1918 KANSAS AND KANSANS | Chapter 8 | Part 7 |
The town of Franklin, in Howard County, Missouri, was opposite the present City
of Boonville. In 1828, the entire site of the town was washed into the Missouri
River. It was the cradle of the Santa Fe trade, and for some years it was the
eastern terminus of the Santa Fe Trail. As population spread to the westward
other towns were established along the Missouri River and the headquarters of
the trade followed the population. When the Trail was surveyed, in 1825, Fort
Osage, on the Missouri, at Sibley, was made the starting-point. Independence,
Missouri, was laid out in 1827, and it was soon the head-quarters of the Santa
Fe trade. Other Missouri towns engaged in the Santa Fe trade, and even the towns
of Northwest Arkansas. All these towns opened roads to the Santa Fe Trail. That
is why old roads as far south as Fayetteville, Arkansas, are known locally to
this day as the Santa Fe Trail.

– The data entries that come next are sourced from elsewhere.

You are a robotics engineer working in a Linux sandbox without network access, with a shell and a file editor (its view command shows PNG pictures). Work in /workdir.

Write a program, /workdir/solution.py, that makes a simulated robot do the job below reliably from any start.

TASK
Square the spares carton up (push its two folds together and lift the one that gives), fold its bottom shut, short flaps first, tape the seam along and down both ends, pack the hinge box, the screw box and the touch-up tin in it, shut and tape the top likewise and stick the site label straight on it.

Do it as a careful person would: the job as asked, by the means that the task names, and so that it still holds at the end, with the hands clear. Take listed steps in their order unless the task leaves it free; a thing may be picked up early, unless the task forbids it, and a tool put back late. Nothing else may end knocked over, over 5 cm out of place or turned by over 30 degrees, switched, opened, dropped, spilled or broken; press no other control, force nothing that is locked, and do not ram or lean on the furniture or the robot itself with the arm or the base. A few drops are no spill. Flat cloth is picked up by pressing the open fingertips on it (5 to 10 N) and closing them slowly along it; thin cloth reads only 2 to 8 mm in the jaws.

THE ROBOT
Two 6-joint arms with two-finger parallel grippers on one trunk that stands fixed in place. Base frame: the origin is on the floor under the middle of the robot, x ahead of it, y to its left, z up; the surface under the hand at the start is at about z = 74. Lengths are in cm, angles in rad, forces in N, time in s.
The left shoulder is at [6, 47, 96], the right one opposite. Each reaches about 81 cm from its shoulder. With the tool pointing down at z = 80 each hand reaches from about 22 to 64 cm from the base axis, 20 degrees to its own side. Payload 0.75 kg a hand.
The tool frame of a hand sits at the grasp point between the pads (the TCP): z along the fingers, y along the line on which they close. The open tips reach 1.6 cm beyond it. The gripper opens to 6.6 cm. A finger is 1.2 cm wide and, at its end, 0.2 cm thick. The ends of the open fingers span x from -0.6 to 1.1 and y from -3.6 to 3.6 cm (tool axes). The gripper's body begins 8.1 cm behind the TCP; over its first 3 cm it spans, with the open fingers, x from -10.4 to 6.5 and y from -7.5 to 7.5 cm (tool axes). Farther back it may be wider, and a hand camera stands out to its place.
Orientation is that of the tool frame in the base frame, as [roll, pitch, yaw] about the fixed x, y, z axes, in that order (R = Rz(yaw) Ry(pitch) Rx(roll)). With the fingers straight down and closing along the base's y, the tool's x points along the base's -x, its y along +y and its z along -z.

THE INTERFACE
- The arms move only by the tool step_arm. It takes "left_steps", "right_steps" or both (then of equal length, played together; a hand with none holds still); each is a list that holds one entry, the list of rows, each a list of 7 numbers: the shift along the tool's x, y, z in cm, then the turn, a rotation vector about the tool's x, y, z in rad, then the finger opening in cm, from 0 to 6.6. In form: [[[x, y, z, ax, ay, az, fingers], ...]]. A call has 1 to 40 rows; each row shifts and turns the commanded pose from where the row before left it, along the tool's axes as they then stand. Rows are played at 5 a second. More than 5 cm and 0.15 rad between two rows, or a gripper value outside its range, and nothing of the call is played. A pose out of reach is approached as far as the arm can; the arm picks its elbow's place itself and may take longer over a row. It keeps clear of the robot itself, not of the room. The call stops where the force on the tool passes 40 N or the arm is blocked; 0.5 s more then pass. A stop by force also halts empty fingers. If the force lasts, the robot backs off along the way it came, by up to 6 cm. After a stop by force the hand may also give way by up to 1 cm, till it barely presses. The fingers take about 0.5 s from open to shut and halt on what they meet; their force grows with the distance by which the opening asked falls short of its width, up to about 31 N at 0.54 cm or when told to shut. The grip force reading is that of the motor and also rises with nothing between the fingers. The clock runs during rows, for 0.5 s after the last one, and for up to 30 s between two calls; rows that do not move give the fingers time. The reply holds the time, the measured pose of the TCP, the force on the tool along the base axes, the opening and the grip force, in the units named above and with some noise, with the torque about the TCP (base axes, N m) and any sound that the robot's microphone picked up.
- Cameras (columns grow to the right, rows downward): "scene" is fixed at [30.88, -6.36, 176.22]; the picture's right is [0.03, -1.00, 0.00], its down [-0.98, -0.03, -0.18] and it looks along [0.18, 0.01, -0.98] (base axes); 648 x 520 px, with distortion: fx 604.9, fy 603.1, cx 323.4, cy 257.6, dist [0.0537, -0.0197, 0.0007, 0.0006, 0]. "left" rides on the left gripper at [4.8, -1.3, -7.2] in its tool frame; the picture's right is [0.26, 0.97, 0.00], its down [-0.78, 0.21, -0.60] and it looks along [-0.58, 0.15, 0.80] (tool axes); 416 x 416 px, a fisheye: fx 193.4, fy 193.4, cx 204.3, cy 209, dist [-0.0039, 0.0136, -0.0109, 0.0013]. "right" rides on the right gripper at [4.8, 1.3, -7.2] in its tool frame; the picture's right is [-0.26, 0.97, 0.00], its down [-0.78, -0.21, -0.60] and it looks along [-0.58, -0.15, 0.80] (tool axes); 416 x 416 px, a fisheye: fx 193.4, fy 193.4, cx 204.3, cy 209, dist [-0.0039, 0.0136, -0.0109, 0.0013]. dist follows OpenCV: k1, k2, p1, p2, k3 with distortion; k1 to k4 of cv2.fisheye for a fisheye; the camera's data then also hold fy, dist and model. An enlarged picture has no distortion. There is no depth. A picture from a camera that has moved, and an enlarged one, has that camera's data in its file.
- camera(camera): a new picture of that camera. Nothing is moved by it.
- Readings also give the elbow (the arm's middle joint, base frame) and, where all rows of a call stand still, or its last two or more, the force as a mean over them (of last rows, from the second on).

The roads all entered the real Santa Fe Trail
east of Council Grove, and most of them came into it east of the present town of
Baldwin, in Douglas County, Kansas. One of these trails, known locally as the
California Road came out of Southwest Missouri and Northwest Arkansas through
the present Fort Scott, Kansas. It passed through what are now Miami and
Franklin Counties, Kansas, crossing the Pottawatomie at the present town of
Lane. That was Dutch Henry's Crossing, where John Brown and his men slew the
Border-Ruffians in the old border wars. This main California Road had other and
lesser "California Roads" coming into it. This statement of the different "Santa
Fe Trails" and "California Roads" is intended to explain the confusion which
often resulted when strangers passed over the country, in early days. In their
letters the Santa Fe Trail may be spoken of as having been in Southwest
Missouri, or even as leaving Fort Smith. In such instances it is always the
local road of that name which was meant.
The business of outfitting traders made Independence a thriving town. There were
dealers in wagons, flour, bacon, oxen, mules, guns, ammunition, ropes, chains
and all kinds of hardware, and of the groceries of those days, including
whiskey. In the spring when the caravans were getting under way the town
presented a busy appearance; and there was almost as stirring times, when, after
having completed the tour of the Plains, they drove into the great public square
upon their return.
The supplies for one person from Independence to Santa Fe consisted usually of
fifty pounds of flour, fifty pounds of bacon, ten pounds of coffee, twenty
pounds of sugar, some beans, and some salt. Each man carried a gun, usually a
Hawkins rifle, made at St. IJouis, and a supply of powder and lead.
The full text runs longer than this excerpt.